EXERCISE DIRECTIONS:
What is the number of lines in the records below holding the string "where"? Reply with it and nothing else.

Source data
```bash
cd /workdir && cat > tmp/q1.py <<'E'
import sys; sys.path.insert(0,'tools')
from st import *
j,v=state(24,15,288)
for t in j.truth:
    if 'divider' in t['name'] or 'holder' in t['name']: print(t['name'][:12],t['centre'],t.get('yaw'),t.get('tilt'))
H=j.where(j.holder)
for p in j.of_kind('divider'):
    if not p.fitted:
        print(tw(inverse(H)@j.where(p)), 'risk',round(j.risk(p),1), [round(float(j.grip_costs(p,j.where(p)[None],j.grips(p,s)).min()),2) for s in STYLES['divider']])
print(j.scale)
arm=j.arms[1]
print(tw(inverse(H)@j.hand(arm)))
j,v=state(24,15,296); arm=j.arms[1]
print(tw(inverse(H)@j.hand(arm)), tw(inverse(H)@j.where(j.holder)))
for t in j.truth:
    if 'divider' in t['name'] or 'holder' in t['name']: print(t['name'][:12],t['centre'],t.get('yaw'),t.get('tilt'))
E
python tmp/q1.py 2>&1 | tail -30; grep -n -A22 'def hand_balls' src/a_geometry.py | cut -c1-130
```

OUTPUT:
3